Now follows quickly the tragic issue at Salamis of the vast undertaking, and the return passage of the Hellespont a few months later by the humbled and fugitive king. All this is the work of Nemesis, the punisher of those who have lifted up their hearts in insufferable pride and arrogance.
It is not alone in the dramatized history of Herodotus that we are able to trace the moral effects of the Persian wars in bringing into the foreground of the Greek consciousness the conception of Nemesis as the vindicator of the moral government of the world. “After the battle of Salamis,” in the words of the historian Abbott, “the instability of human greatness and the punishment of ‘insolence’ echoes as an undertone through all Greek thought.”[478]
This deepened moral feeling of the nation found expression both in art and in the drama. The order given by the Athenians to Phidias to carve a statue of Nemesis as a memorial of the war was a sanction of that interpretation of the Persian overthrow which made it the work of the avenging goddess. But the fullest expression of this new ethical sentiment is found in Athenian tragedy.[479] Æschylus was the representative of this moral awakening and advance. The doctrine of Nemesis colors all his dramas. He was the first to give to the legend of Niobe, originally merely a tale of the envy of Apollo, an ethical meaning as an instance of “retribution for presumptuous sin.”[480] His imperishable tragedy Prometheus Bound makes the sufferings of the Titan to be but the just penalty of his presumption and self-will. His Agamemnon depicts with tragic intensity the awful vengeance with which the implacable goddess punishes unnatural crime. His Persians teaches how Nemesis humbles insolent pride and “Zeus tames excessive lifting up of heart.”

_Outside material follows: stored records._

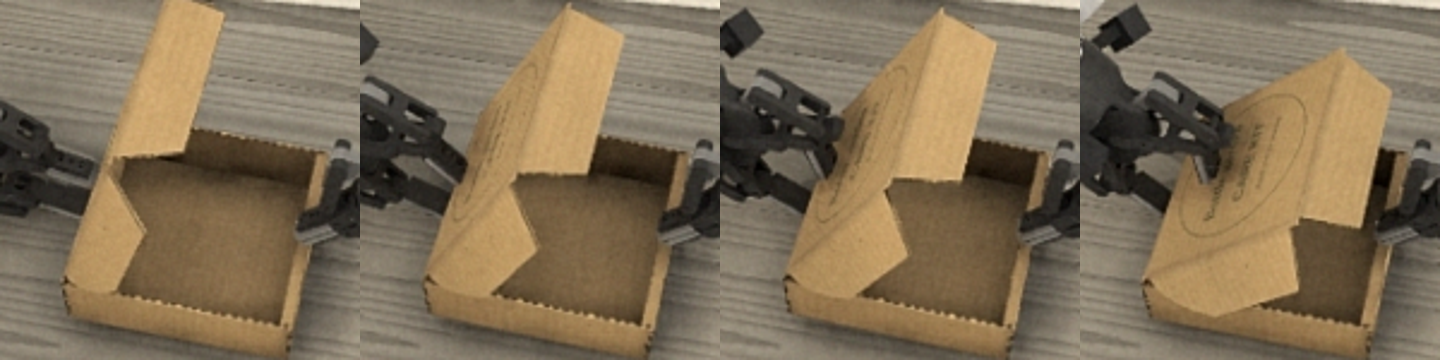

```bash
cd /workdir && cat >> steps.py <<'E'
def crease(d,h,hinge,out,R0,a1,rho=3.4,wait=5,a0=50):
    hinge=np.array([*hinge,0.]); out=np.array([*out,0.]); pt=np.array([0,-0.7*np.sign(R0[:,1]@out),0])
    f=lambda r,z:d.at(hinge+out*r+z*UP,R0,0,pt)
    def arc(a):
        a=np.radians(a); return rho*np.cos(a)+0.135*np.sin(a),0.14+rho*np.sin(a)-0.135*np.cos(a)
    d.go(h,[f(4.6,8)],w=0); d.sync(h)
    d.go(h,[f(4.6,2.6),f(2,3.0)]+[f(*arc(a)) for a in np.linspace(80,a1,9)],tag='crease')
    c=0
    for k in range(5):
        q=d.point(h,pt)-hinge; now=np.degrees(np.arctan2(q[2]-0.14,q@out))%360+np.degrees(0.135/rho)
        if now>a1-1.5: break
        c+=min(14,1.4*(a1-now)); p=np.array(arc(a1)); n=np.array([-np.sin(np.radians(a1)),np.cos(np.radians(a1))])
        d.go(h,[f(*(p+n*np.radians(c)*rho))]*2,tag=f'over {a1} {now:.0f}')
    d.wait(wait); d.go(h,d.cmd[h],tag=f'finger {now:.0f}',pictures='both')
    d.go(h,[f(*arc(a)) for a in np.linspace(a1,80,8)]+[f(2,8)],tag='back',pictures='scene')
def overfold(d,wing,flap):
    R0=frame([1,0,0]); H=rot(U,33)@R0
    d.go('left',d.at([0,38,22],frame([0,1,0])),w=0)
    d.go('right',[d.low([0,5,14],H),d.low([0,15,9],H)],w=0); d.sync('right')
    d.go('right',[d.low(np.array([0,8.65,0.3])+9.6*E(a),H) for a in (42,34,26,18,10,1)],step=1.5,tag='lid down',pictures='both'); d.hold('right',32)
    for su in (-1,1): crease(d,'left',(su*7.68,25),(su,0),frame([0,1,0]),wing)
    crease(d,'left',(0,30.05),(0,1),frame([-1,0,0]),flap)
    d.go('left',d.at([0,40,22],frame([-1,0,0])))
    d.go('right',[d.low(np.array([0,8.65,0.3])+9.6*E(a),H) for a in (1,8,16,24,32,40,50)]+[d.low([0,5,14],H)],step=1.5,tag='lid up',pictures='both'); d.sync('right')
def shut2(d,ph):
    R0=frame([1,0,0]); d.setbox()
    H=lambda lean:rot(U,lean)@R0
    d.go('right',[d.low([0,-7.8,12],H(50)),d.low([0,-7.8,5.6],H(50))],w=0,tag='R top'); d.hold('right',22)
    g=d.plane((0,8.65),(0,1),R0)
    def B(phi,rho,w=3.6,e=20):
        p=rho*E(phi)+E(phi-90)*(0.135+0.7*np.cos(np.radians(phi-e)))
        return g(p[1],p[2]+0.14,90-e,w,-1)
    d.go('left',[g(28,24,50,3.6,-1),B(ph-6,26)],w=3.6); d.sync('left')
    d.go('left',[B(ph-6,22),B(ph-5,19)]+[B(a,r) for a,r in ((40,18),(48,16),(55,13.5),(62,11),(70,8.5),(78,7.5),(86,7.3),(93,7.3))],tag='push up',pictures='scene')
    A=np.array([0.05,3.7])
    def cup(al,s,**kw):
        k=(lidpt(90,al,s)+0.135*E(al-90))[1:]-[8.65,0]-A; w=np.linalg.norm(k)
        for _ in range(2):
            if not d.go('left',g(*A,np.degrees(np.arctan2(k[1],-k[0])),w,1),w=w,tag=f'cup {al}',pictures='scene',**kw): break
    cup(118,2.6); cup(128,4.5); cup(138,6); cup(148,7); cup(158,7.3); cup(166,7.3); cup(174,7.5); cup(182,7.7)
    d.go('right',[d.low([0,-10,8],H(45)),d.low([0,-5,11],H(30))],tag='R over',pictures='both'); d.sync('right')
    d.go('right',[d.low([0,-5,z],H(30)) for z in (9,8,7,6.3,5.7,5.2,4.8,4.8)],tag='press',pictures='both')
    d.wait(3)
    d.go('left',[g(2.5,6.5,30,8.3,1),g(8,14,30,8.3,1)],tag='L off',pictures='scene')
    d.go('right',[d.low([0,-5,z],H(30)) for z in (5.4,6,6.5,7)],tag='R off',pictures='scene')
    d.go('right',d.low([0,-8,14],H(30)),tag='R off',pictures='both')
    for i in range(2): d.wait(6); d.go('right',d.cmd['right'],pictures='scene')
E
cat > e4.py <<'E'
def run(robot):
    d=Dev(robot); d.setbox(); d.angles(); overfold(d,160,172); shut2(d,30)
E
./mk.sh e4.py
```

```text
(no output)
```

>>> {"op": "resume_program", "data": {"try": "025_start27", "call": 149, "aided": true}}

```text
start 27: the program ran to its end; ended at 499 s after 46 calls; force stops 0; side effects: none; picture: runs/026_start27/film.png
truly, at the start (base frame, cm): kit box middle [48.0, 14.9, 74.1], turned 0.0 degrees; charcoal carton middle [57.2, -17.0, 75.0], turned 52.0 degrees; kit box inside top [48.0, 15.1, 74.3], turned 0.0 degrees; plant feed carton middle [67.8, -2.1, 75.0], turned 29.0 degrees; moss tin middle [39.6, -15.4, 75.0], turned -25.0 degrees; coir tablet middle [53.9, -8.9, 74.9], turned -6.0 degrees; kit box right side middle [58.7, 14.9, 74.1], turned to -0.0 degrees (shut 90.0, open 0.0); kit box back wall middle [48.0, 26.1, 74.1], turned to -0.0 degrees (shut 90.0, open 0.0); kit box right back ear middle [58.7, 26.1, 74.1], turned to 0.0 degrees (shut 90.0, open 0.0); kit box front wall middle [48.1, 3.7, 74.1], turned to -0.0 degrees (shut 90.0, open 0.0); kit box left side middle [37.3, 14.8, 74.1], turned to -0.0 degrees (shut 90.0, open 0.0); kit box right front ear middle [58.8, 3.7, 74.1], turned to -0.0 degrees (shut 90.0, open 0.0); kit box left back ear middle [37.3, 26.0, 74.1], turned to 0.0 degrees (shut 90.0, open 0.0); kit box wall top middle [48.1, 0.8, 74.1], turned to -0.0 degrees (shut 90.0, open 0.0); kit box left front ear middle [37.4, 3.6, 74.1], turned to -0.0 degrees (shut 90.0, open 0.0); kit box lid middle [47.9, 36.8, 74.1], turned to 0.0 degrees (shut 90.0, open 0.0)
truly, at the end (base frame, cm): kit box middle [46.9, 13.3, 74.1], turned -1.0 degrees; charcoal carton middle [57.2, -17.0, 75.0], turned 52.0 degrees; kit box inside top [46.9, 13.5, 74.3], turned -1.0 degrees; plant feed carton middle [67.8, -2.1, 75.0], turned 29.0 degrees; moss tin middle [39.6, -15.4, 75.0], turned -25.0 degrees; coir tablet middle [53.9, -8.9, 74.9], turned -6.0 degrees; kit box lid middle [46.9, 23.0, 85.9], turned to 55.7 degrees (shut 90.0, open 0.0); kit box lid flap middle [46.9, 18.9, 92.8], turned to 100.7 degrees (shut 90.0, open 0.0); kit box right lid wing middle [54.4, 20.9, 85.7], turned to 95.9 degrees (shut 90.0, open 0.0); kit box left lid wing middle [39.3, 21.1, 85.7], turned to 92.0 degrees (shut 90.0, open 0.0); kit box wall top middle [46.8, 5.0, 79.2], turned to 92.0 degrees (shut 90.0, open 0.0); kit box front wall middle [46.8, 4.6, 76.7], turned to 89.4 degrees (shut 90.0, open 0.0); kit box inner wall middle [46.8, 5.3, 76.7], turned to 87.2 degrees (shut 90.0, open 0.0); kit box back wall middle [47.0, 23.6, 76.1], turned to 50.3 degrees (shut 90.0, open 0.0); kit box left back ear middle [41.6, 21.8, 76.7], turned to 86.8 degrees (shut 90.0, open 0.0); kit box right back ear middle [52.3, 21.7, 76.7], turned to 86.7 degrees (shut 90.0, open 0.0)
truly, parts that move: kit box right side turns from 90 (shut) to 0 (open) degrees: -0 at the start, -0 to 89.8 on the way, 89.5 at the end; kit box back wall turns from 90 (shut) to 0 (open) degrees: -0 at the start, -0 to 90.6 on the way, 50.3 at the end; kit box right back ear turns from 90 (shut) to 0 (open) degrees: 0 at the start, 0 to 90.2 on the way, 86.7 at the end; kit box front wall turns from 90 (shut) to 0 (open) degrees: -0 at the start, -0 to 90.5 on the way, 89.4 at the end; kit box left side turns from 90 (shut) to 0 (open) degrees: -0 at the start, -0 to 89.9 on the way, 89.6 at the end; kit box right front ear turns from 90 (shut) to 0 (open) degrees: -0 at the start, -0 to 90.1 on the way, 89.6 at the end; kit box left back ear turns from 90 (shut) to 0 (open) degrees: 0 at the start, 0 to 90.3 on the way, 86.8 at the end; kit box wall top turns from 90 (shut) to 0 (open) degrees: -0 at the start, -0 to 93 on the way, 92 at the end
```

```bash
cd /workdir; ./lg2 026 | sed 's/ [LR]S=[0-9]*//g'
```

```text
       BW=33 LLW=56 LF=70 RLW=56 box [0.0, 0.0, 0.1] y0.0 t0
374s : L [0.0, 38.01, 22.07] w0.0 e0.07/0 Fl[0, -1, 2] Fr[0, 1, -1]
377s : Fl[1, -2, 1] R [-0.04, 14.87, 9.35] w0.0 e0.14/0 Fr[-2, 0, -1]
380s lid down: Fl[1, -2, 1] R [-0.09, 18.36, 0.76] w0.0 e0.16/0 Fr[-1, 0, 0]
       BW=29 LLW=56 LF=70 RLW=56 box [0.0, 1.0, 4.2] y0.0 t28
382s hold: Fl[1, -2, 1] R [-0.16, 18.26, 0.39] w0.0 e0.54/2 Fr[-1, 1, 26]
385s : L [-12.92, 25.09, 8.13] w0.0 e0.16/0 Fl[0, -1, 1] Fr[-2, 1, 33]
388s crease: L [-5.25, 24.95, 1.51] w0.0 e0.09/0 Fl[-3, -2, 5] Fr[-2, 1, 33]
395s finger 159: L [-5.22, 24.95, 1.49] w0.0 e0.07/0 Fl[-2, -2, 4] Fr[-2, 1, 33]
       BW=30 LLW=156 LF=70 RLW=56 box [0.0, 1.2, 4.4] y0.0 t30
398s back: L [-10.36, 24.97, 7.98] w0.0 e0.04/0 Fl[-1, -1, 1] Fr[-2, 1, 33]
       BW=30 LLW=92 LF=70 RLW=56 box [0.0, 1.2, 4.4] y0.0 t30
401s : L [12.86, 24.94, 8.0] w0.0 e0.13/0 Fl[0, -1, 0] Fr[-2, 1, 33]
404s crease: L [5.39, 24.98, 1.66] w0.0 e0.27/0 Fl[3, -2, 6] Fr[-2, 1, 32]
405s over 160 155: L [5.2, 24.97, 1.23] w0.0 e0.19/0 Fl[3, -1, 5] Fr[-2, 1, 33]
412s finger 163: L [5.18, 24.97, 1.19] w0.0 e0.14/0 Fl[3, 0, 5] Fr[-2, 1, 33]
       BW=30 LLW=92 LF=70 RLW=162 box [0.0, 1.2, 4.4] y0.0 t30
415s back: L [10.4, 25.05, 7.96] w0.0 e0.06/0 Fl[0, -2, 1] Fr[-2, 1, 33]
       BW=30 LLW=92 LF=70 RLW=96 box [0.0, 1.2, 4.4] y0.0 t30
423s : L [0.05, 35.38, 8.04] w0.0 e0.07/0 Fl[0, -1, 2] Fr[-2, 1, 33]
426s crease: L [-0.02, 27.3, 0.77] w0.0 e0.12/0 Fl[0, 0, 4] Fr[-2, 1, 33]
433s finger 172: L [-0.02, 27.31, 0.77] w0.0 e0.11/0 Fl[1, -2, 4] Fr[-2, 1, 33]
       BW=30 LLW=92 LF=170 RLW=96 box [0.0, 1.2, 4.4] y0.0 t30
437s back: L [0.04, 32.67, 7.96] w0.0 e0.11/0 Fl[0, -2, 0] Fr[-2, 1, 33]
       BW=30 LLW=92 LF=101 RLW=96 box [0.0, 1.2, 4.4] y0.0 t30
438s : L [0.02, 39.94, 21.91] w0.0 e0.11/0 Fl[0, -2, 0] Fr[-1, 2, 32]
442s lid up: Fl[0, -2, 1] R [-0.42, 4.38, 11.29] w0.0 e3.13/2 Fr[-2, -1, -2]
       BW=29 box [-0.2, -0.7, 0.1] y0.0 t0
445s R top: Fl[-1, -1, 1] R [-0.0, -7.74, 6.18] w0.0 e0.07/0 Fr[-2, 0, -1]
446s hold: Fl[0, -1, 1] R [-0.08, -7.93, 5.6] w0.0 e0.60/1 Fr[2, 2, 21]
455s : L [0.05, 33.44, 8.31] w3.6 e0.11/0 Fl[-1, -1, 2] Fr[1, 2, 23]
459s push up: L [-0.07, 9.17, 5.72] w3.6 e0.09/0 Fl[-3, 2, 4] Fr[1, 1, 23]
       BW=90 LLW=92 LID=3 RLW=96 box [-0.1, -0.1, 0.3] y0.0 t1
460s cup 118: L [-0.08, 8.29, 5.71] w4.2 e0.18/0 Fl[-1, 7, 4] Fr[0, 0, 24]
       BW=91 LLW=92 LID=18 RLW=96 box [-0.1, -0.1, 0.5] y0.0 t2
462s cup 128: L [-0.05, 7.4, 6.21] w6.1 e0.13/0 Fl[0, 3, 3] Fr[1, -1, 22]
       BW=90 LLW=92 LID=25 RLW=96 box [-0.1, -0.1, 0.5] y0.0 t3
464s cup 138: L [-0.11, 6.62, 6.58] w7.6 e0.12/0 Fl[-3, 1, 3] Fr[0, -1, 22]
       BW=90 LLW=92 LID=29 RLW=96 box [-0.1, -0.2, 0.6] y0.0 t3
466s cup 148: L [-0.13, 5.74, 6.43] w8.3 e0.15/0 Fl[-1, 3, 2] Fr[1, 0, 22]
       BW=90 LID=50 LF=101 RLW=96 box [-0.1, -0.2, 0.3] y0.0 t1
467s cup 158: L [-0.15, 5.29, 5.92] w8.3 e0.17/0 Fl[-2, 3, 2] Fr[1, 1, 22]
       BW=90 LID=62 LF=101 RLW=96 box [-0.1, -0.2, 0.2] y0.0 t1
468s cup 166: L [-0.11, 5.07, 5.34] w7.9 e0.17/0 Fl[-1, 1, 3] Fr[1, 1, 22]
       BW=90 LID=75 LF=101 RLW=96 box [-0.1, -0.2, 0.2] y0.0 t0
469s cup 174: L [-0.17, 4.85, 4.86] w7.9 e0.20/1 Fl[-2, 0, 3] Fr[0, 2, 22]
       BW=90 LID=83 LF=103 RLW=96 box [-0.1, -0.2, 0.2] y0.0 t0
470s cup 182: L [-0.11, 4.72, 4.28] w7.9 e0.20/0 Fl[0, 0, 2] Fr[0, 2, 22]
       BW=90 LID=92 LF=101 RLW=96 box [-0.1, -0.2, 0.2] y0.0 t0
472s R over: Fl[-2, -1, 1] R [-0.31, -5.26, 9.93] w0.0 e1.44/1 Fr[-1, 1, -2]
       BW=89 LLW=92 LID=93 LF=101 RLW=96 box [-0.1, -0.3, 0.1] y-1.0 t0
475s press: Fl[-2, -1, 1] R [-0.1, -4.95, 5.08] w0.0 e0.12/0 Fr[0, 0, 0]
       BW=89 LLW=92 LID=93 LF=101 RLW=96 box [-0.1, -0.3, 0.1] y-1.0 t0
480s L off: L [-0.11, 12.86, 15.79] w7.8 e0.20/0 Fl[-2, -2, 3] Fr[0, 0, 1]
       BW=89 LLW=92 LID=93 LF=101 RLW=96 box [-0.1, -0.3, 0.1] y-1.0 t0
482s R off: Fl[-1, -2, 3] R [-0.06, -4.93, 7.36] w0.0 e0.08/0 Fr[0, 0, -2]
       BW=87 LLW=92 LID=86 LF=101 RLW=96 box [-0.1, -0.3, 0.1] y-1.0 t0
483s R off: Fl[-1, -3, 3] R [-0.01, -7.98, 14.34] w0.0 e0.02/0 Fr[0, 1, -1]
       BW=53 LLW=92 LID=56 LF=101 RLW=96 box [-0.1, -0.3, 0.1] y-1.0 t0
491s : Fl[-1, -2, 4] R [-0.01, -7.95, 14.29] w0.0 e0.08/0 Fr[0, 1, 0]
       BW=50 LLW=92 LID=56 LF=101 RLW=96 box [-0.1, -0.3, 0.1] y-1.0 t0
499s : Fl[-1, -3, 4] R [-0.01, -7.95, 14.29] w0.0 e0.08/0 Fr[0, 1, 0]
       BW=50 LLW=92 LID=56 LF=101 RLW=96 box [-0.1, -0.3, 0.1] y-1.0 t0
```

In the later Thucydides we meet with the same teaching concerning the moral government of the world. In a memorable passage of his History of the Peloponnesian War the historian becomes the moralist and gives his reader a tragic illustration of the workings of the law of Nemesis. Thucydides is approaching the chapter in his history which depicts the terrible catastrophe which befell the Athenians in Sicily. He skillfully foreshadows the coming tragedy by preluding his narrative of the Sicilian Expedition with an account of the arrogant and wicked conduct of the Athenians in driving the Melians from their island home and adding the stolen land to their own empire.[481] This high-handed crime, like the impiety of the presumptuous Mede at the Hellespont, arouses the avenging Nemesis. The reader forecasts the future, and in the cruel fate of the Melians reads the doom of the Athenian army before Syracuse.
This moralizing of the primitive unethical conception of the gods as envious and unjust, and the evolving therefrom of the morally advanced doctrine of Nemesis, is an instructive illustration of how, as time passed, Greek ethical feeling was deepened and Greek ethical thought was purified and elevated through intellectual progress and the teachings of experience.[482]